Characteristic 2 is somewhat optional, but I'm not sure about it. Examples of snake oil ideas include energy healing, salt water as car fuel and people who believe in a flat earth. Ignoring 2, Ludwig Boltzmann is not an example (he did not believe that proof of atoms was being suppressed).

I think this does a good job of screening out probably dumb ideas, but are there any false positives?

Comment author: knb 25 July 2015 12:33:18AM 1 point [-]

Have any snake oil salesmen been right?

No, by definition. Snake oil is defined as "does not work."

But there are examples of denigrated alternative treatments that actually worked to some extent: acupuncture, meditation, aromatherapy etc. Low-carb diets were denigrated for a long time but they've been shown to work at least as well as other diets. Fecal transplants have a long, weird history as an alternative therapy, including things like Bedouins eating camel feces to combat certain infections. The FDA was for a long time very restrictive and skeptical about fecal transplants in spite of lots of positive evidence of their efficacy in certain infections.

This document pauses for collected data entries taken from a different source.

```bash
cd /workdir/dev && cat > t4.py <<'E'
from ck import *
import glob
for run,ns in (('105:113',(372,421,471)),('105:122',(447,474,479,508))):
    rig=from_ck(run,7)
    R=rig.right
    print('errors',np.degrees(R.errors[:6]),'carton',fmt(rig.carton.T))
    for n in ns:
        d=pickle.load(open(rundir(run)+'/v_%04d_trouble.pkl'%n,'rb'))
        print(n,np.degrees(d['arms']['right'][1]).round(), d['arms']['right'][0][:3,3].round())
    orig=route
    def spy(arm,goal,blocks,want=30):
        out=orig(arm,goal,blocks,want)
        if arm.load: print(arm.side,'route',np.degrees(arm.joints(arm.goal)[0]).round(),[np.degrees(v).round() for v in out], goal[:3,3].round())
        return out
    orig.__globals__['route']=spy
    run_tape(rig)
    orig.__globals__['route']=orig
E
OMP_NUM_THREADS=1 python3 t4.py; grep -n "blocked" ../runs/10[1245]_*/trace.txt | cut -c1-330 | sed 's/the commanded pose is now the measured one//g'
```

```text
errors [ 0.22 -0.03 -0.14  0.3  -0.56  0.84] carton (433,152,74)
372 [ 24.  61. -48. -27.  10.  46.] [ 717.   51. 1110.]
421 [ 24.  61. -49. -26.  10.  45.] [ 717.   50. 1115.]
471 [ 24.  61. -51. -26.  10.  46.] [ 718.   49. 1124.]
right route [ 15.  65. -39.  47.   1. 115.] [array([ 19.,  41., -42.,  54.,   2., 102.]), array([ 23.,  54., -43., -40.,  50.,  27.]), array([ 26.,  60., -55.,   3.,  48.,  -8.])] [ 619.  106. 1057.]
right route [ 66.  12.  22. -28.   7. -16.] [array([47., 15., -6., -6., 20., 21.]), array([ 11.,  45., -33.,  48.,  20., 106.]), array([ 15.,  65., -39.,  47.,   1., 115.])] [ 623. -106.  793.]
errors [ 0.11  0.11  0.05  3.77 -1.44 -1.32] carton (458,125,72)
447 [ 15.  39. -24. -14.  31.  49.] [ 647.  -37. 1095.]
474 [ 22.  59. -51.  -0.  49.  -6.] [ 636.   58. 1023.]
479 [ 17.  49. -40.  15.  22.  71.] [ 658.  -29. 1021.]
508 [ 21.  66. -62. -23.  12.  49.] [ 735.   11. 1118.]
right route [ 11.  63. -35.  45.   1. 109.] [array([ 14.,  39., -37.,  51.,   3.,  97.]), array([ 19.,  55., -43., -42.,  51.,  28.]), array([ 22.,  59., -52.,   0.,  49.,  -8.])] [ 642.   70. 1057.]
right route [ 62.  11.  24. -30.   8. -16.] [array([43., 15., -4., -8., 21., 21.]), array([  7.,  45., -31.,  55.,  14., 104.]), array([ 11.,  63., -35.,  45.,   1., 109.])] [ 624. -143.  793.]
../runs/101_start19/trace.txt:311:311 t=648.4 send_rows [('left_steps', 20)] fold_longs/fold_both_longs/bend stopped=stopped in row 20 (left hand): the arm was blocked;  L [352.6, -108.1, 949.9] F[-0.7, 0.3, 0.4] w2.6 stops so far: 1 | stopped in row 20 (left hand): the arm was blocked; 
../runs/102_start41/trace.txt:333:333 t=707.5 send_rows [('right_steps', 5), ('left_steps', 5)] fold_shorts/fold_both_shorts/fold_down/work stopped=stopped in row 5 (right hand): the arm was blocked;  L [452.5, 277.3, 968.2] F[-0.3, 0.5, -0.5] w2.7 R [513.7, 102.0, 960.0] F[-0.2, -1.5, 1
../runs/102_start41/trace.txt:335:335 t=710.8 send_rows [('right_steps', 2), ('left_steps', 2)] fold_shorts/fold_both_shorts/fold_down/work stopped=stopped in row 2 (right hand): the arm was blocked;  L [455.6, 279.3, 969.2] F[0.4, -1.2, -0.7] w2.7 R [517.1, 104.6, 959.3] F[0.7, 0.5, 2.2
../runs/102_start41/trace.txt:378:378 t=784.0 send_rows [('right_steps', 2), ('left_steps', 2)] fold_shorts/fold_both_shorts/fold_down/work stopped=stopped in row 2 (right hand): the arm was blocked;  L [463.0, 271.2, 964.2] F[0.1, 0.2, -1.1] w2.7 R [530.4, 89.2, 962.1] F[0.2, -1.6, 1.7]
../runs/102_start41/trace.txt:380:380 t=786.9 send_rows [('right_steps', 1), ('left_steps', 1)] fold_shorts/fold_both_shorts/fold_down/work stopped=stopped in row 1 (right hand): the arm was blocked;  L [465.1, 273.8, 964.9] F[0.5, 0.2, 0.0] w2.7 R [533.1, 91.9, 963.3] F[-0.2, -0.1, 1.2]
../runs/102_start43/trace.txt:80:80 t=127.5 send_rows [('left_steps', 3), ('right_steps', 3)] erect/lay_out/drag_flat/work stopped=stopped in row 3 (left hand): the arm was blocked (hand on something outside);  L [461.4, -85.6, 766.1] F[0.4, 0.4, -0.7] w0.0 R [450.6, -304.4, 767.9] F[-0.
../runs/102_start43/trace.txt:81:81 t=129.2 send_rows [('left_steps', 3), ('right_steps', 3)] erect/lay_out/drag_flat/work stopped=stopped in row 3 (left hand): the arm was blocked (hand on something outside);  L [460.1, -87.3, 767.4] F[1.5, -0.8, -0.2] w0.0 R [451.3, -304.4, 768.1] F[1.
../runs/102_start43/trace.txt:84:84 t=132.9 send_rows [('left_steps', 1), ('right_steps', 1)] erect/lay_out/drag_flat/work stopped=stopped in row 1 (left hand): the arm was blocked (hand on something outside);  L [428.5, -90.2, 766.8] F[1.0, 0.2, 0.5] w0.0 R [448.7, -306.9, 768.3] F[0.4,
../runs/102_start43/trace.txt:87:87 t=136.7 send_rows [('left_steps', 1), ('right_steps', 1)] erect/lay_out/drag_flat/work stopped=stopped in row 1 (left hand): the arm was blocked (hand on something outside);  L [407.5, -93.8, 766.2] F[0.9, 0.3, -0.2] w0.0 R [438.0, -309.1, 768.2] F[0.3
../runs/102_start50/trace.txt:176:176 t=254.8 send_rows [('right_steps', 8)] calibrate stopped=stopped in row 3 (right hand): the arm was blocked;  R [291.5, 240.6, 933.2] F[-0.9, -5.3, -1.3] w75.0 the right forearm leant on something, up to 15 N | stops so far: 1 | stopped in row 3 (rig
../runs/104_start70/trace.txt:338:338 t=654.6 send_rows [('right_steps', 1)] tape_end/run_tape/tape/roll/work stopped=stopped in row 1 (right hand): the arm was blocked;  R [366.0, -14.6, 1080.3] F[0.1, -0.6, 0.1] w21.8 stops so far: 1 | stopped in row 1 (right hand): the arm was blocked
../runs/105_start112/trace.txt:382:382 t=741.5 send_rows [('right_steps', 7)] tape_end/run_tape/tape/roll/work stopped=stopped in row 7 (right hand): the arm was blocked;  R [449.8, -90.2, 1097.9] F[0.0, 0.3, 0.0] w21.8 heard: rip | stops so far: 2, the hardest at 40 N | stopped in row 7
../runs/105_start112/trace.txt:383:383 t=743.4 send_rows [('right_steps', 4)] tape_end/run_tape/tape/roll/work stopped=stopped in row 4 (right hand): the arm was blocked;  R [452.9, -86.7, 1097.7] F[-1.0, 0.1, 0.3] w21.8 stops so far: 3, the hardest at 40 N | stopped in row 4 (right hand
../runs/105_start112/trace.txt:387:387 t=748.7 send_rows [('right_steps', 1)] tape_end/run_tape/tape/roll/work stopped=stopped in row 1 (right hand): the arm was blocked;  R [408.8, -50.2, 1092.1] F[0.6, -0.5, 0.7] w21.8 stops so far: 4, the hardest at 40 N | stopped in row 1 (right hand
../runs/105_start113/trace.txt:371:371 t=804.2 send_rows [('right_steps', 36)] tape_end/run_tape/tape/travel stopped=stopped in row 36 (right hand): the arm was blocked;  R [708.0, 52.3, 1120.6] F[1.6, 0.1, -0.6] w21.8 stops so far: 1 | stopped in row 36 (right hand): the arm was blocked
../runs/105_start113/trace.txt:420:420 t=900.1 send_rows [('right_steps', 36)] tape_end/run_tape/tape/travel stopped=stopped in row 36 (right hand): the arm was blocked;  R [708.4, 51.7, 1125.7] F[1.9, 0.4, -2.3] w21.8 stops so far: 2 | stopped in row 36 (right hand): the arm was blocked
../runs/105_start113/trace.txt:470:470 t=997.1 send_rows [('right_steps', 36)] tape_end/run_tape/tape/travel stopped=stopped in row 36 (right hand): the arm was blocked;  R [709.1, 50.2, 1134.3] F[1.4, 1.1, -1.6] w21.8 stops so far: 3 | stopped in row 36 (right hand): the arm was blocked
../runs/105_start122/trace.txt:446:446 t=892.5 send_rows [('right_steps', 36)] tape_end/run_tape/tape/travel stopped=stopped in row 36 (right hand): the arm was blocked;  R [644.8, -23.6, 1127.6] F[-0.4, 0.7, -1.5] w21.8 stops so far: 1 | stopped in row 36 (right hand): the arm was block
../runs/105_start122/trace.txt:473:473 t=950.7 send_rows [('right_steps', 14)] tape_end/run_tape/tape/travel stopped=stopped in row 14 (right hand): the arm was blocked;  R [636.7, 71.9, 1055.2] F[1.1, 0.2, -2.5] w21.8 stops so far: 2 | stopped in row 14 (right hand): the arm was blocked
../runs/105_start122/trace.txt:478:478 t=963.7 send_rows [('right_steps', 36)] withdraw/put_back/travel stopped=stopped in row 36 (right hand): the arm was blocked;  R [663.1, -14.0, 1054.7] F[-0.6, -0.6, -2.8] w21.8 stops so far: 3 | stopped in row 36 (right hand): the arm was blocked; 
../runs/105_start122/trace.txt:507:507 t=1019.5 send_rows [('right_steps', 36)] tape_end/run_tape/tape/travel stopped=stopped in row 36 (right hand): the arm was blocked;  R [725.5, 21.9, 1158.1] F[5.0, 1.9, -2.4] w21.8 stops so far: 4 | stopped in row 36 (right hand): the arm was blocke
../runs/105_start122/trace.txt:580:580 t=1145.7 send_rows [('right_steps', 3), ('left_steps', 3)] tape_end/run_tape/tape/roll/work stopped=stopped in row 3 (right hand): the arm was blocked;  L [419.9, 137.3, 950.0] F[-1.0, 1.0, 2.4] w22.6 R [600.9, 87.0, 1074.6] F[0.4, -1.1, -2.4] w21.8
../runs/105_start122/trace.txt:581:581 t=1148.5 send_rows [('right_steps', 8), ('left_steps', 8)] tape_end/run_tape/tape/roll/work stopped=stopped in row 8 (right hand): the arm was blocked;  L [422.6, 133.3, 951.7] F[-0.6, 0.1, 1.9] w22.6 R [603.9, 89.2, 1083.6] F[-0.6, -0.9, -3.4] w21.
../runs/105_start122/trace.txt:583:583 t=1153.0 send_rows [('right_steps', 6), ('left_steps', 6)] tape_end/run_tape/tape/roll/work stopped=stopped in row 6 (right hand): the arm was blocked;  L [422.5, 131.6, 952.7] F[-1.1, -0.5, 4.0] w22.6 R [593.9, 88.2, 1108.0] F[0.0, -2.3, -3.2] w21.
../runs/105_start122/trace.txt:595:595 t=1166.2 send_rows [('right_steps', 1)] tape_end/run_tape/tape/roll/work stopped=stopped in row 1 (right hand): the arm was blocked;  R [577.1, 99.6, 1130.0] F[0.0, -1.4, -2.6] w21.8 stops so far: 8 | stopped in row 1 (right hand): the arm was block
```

1: The relevant experts are wrong. 2: I have no relevant expertise in this area. 3: My product/idea/ invention is amazing in a world changing way. 4: I could prove it if only the man didn't keep me down.

A pretty good heuristic, but it's worthwhile to have some open-minded people who investigate these things.

Comment author: pianoforte611 25 July 2015 01:11:03AM 0 points [-]

Thanks for the examples:

acupuncture, meditation, aromatherapy etc. Low-carb diets were denigrated for a long time but they've been shown to work at least as well as other diets

None of these seem to fulfill 3. They seem to fall into the category of somewhat decent with lots of exaggerated claims and enthusiastic followers.

Fecal transplants are a great example, although wikipedia says that most historical fecal therapies were consumed, and I don't know if those work (doubt it). Also it doesn't really fulfill 2 - it was doctors that first pioneered it when it was a weird fringe treatment. And thinking something is weird/extreme and fringe is different than thinking its a crackpot idea. But still a good example.